To nail Garner, Lock made a deal with Riddick.  The deal is simple: If Riddick provides testimony against Garner (“cooperation”) he will get less jail time.  Riddick fails a polygraph shortly before the trial, but Lock uses him anyway.  From Riddick’s point of view, he gets leniency and does not have to “snitch” on his relative, Terrance Deloach.

Garner is convicted and is sentenced to 30-40 years in prison.

But wait.  Police in a nearby county go out of their way to follow up on the old “Terrance from NY” lead.  They arrest Terrance Deloach and get a confession to the robbery and the shooting.  Deloach is Riddick’s cousin and he has spent time in NY.  In fact, he spent time in a NY prison for shooting a person there.  Garner, in contrast, has no history of violence–just a drug possession arrest.

At first, DA Lock holds a press conference in which he confesses his mistake.  After all, why would this guy Deloach confess if he was not involved? 

Now things get mysterious.  After one night in the Johnston County jail, Deloach recants his confession.  DA Lock reverses course the next day and says his original case against Garner was solid after all. 

Garner’s attorneys move for a new trial.  A new jury ought to hear about Deloach and his written confession to the crime.  A new jury ought to know that Riddick gave perjured testimony where he denied having a cousin from NY named “Terrance.”  DA Lock fights this legal motion and prevails. Garner’s appeals go nowhere in the N.C. court system.  He starts serving his long jail sentence.

Summary of the case:

  • Riddick, the planner and perjurer, gets four years.
  • Henderson, who told the truth about Deloach, gets 11 years.
  • Garner, a totally innocent man, gets 30-40 years.
  • Deloach, the attempted murderer, goes free.

However, a terrific Frontline documentary brings new scrutiny to the forgotten case.  The film is so powerful that the system just cannot withstand the spotlight.  About one month after the documentary airs, a court sets aside Garner’s conviction and he is freed.

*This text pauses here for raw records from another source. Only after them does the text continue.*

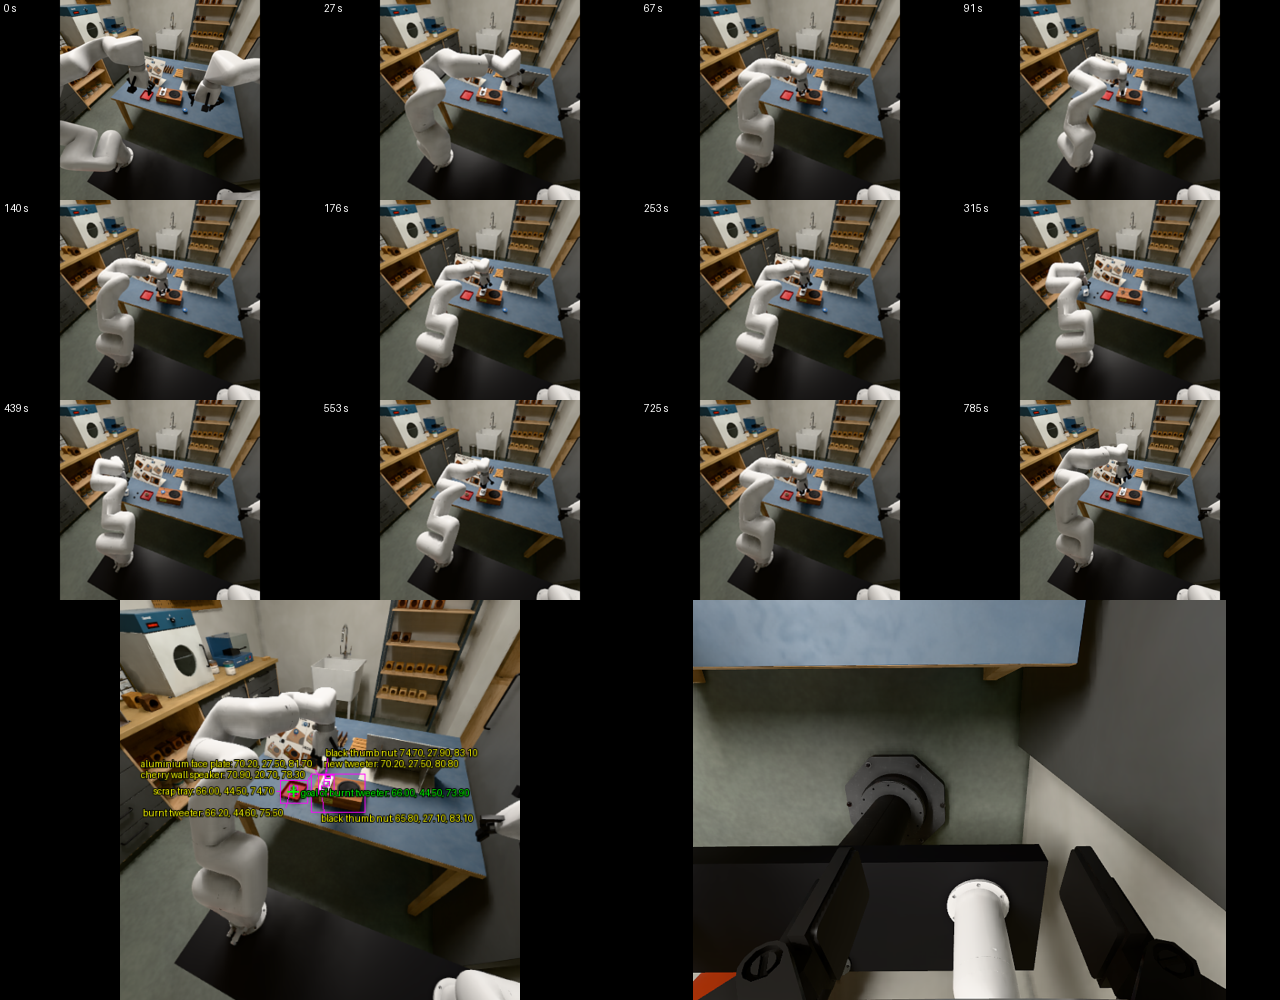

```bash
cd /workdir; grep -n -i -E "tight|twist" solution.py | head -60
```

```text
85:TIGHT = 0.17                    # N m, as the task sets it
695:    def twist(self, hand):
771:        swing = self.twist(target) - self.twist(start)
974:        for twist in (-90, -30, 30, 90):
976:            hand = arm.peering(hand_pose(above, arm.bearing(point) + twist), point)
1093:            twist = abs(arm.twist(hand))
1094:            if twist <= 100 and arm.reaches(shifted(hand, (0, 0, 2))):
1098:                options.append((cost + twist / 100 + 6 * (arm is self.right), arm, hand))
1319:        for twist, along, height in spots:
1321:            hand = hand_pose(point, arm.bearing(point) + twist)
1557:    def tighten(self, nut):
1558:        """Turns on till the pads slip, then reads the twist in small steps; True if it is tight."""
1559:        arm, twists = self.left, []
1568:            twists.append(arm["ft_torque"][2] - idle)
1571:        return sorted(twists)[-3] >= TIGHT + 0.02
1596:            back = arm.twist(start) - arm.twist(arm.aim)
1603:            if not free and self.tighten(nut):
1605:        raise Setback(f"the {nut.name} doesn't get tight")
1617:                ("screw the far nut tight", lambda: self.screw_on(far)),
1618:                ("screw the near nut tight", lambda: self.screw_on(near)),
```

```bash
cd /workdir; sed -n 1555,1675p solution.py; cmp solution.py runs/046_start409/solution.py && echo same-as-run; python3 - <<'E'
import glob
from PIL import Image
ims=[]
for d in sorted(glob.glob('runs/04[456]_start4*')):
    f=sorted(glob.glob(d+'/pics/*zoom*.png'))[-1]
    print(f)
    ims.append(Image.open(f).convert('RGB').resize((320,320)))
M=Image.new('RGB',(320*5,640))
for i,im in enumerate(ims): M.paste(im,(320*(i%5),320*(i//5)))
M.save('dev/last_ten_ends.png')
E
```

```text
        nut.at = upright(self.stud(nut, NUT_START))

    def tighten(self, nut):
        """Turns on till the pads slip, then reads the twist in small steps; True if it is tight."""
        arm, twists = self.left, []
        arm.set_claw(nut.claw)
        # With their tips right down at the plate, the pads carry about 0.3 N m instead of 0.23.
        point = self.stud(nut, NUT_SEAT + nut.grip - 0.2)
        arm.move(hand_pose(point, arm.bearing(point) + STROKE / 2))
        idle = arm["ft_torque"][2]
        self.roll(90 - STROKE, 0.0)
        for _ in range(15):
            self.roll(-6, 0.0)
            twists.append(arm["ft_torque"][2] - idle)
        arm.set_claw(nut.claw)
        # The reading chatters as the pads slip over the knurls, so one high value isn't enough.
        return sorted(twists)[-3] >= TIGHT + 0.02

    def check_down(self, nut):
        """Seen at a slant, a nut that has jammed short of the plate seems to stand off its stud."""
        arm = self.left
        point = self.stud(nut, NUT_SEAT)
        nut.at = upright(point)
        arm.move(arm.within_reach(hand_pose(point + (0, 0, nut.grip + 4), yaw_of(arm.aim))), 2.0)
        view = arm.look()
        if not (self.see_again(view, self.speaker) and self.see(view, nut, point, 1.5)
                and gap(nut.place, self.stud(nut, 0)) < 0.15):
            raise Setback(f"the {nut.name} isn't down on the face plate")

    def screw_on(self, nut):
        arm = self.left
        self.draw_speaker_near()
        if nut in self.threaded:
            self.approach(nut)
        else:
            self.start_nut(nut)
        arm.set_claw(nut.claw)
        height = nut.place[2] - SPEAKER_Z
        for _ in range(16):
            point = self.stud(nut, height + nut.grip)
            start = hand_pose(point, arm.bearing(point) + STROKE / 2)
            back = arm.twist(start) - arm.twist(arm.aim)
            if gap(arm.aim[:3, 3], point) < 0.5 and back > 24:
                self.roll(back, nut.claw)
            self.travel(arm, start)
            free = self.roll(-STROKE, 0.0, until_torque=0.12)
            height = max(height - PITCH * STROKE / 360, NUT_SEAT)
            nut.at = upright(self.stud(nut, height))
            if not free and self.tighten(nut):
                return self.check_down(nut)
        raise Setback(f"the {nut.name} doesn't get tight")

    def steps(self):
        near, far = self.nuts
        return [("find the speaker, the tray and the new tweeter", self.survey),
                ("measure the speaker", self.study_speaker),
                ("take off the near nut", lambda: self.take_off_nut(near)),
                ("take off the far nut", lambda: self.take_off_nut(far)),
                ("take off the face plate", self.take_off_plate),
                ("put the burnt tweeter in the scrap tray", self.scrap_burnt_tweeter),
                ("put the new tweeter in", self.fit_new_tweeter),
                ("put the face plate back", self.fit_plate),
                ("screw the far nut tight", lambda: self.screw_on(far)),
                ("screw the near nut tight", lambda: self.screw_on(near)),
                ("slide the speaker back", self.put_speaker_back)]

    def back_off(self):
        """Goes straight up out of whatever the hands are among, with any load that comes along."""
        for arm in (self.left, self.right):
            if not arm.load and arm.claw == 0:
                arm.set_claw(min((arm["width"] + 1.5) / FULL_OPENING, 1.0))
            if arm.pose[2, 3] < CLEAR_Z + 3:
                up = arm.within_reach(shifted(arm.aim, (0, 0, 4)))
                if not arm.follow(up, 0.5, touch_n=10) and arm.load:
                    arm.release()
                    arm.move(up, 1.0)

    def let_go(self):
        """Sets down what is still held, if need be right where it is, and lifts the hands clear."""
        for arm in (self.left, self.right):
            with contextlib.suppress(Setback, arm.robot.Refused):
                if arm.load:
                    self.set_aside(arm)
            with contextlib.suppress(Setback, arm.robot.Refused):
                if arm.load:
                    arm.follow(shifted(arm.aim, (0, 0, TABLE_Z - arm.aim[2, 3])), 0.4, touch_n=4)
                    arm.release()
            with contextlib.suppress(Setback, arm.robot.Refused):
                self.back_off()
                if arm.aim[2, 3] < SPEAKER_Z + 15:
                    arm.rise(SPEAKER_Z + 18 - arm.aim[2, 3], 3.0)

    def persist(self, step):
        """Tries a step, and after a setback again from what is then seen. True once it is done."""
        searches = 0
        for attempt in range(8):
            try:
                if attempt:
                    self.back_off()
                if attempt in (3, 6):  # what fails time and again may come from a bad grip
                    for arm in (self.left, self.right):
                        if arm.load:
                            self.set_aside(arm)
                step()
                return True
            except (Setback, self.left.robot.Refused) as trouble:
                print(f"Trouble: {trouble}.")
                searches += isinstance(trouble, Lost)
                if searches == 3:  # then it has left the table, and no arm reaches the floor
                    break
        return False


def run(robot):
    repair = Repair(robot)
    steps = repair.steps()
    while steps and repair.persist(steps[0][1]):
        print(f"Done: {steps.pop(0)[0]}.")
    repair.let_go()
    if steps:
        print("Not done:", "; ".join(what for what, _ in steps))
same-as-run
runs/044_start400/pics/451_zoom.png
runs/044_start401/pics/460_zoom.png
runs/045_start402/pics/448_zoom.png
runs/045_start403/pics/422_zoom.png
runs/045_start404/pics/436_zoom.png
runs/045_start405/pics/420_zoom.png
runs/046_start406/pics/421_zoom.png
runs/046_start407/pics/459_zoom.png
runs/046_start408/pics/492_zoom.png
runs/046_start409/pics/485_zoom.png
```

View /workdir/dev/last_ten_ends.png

Frontline really helped Terrance Garner.  And the national media attention has really helped the accused Duke University students.  Without such intense scrutiny, Nifong would still be on the case, and it is doubtful that the North Carolina Bar Association would have launched an ethics investigation.  But what about all the other cases that do not get such intense scrutiny?  Something to think about.